Он какое-то время посидел, близко придвинувшись грудью к столу, словно не давая ей дышать в полную силу, потом, резко отстранясь, произнес: «Ну что ж, Иван, веди их в мастерские».

Мастерские представляли из себя расчищенную от разного хламья площадку, на которой, как говорили шофера, «лежали» автомобили, хотя они вообще-то стояли. За исключением одной полуторки, которая действительно лежала без колес и кузова.

«Сейчас вам будет лафа, – сказал Иван Палыч, когда мы перетрогали руками все, что стояло и лежало вокруг. – Вон сколь техники кругом. Любой болт или гайку найти можно. А раньше…»

Когда он вспоминал молодость, то почему-то говорил отрывисто, словно диктовал телеграмму. Первые машины, под какой бы они охраной ни находились, «кулачили» почти каждую ночь. Не могли враги смириться, что «голодранцы» слезли с телеги и за руль сели. Потом стали работать тоньше: в баки соли или сахар сыпать присучились, чтобы жеклеры в карбюраторах забивались. И, наконец, один раз убили шофера – Леню Кочетова. И не просто убили. А – еще живому – глаза выкололи и баранку на спине ножом вырезали.

Ознакомив нас со всем, чем нам предстояло заниматься, Иван Палыч предупредил: «А ложечно-вилочное производство не останавливайте. Пока оно вас кормить будет».

Работа у нас была и не пыльная, и не денежная – грязная.

Домой мы приезжали чумазые, отмывались соляркой с песком, потом кормили Норму. И только после этого садились есть сами.

Вечером – уже при огне – пробовал я делать ложки или вилки, в зависимости от настроения, как заметил Мишка. Если в игривости пребывал – на ложки тянуло, если в колкости – на вилки. А впрочем, это он, наверно, тоже все выдумывал.

А еще он, черт клепаный, заметил, что я стесняюсь продавать свои изделия, сперва стал просто надо мной изгиляться и выламываться, чтобы я его хорошенько просил пойти на базар, а потом и вовсе забастовал.

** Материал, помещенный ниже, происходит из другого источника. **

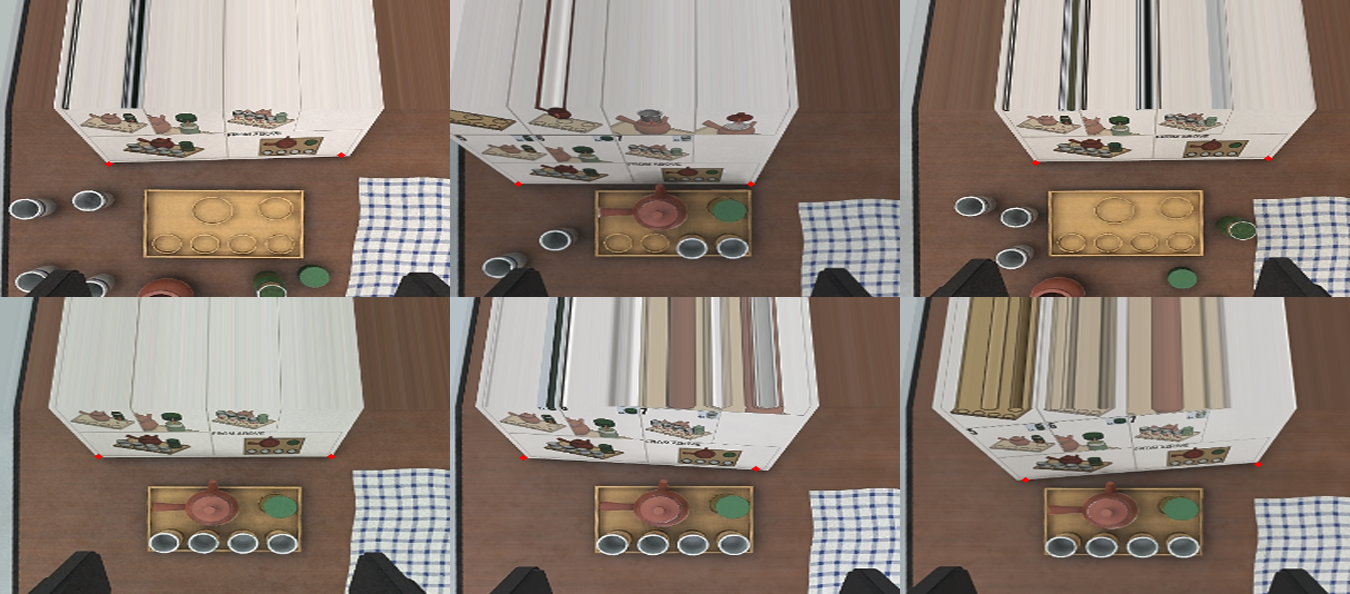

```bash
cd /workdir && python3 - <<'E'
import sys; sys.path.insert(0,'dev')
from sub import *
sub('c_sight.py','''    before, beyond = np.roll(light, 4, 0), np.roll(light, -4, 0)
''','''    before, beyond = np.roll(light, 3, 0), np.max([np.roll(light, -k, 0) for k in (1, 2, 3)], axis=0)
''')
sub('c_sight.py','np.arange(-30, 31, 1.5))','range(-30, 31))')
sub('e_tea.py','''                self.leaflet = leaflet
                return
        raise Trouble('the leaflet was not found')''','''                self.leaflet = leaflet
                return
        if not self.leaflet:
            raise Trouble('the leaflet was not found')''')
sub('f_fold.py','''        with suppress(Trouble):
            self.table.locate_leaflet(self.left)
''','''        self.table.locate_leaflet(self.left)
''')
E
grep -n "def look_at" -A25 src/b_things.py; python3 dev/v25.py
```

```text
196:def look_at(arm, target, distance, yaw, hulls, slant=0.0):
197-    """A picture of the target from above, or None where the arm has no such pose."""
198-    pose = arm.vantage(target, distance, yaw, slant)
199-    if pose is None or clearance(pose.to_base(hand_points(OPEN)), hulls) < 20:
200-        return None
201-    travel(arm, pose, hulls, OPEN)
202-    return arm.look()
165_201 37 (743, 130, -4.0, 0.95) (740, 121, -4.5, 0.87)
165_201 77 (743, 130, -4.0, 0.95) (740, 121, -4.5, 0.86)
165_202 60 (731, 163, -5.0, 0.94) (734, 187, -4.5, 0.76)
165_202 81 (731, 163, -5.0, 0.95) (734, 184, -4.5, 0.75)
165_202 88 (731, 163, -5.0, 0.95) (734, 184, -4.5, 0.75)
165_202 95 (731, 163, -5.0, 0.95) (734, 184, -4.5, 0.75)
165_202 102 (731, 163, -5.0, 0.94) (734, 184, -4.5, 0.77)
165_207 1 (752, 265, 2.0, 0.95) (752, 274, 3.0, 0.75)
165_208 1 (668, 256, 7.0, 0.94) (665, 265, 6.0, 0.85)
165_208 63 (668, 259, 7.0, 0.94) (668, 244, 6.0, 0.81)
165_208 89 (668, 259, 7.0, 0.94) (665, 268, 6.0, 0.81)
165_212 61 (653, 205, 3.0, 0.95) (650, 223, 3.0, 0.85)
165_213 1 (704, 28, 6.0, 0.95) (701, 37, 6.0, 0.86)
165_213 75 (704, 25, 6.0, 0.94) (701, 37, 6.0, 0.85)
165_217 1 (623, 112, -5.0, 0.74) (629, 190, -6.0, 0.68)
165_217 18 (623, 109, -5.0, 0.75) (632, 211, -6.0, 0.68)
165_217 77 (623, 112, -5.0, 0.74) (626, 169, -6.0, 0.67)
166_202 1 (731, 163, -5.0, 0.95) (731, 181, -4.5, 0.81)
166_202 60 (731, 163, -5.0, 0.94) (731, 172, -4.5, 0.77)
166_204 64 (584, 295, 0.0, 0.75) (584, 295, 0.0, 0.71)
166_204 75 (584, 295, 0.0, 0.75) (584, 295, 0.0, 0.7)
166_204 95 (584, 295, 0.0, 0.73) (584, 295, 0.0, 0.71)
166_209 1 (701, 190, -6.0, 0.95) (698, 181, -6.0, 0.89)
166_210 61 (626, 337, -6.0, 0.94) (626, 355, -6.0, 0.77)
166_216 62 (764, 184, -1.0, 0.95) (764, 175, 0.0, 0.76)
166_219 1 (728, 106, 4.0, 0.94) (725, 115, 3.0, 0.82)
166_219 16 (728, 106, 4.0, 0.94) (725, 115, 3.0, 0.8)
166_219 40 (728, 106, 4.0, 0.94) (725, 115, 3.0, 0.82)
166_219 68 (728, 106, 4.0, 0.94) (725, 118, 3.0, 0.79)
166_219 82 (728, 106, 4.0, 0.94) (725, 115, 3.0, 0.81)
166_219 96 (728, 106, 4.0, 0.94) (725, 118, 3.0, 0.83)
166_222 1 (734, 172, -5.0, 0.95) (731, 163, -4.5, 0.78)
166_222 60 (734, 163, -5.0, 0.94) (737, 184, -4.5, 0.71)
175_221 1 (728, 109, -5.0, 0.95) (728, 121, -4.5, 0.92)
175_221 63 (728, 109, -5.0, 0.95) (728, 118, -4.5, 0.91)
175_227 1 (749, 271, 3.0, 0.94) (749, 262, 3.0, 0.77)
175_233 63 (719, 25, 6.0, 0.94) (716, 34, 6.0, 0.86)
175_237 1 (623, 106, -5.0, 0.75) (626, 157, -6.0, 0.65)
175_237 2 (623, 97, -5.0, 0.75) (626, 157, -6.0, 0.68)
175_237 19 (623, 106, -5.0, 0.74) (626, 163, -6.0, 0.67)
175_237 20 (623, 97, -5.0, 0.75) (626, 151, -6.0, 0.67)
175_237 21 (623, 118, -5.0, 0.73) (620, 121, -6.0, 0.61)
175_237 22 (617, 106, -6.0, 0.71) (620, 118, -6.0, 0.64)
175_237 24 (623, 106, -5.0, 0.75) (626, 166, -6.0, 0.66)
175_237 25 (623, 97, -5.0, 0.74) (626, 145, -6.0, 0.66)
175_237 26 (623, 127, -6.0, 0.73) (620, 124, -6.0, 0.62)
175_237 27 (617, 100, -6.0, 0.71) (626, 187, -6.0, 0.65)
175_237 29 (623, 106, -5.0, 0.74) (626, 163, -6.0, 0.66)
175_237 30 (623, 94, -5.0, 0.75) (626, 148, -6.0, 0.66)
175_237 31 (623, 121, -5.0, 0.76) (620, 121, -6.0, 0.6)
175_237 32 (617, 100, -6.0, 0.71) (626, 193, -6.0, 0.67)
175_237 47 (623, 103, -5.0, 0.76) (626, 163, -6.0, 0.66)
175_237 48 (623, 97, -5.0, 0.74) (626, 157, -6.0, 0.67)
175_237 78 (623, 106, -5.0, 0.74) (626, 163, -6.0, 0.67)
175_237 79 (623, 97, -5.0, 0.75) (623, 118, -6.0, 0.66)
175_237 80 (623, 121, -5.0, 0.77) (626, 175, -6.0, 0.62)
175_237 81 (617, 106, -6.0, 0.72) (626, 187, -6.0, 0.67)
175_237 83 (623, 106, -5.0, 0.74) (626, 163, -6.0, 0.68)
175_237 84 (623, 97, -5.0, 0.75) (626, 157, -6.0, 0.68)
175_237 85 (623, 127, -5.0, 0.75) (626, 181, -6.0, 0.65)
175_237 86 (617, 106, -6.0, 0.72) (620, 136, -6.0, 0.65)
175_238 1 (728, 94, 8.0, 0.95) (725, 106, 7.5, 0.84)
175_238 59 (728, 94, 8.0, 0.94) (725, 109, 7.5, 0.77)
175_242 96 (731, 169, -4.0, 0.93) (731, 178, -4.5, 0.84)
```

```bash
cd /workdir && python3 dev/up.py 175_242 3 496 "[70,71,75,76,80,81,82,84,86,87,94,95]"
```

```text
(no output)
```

Я, если признаться, и сам не знал, откуда у меня эта буржуазная, как мне в ту пору казалось, застенчивость появилась. Словно не свое кровное, а ворованное продаю. И еще одно я за собой заметил: стал я стесняться и безденежья, будто в семье миллионеров вырос.

Но это все потом в себе обнаружил, когда один раз позвал в кино Нюську-шоферицу, девку хваткую, горластую, матерки знающую, как «Отче наш». Приходим мы с ней к подвалу, где в ту пору картины гнали. Стоим. Ждем, когда сеанс начнется. Тут – откуда ни возьмись – цыганка выворачивается: «Позолоти ручку!» Я бы ей задницу позолотил, чтобы и в Бесарабии еще сияла. Я в ту пору, видимо, под впечатлением пушкинских стихов, считал, что родина цыган – Бессарабия. А Нюська: «Генка, дай ей на лапу, пусть если уж не судьбу предскажет, так катает отсюда к веселой матушке!» А чего я дам? Стал я по карманам себя лапать, а сам отлично знаю, что у меня только и было, что на билеты. А сказать стесняюсь, что гол как сокол. «Посеял он деньги», – говорит за меня Нюська. «Что ты, дорогая, – возражает цыганка, – разве не видишь, вон он как коленки свел. А это значит, жадоба несусветный. За копейку удушится». И не лопоухая вроде была Нюска, а тут уши развесила. Увела ее цыганка за угол. Долго что-то ей точала. Потом – гляжу – Нюська кофту с себя снять норовит, видно, чтобы ей отдать. Подскакиваю я и ту цыганку – в тычки. А Нюська стоит, как в воду опущенная. И куда ее шустрость делась. Даже все матерки, кажется, перезабыла, потому что сказала: «Зачем ты ее так?» А назавтра подходит ко мне на работе и протягивает деньги. «Возьми, – говорит, – за вчерашнее кино». Ну я ее и «пустил по кочкам», как она тут не раз нашего брата пускала. Стоит, задумавшись, словно музыку слушает, потом пошла, пошуршивая промасленными до кожаности штанами.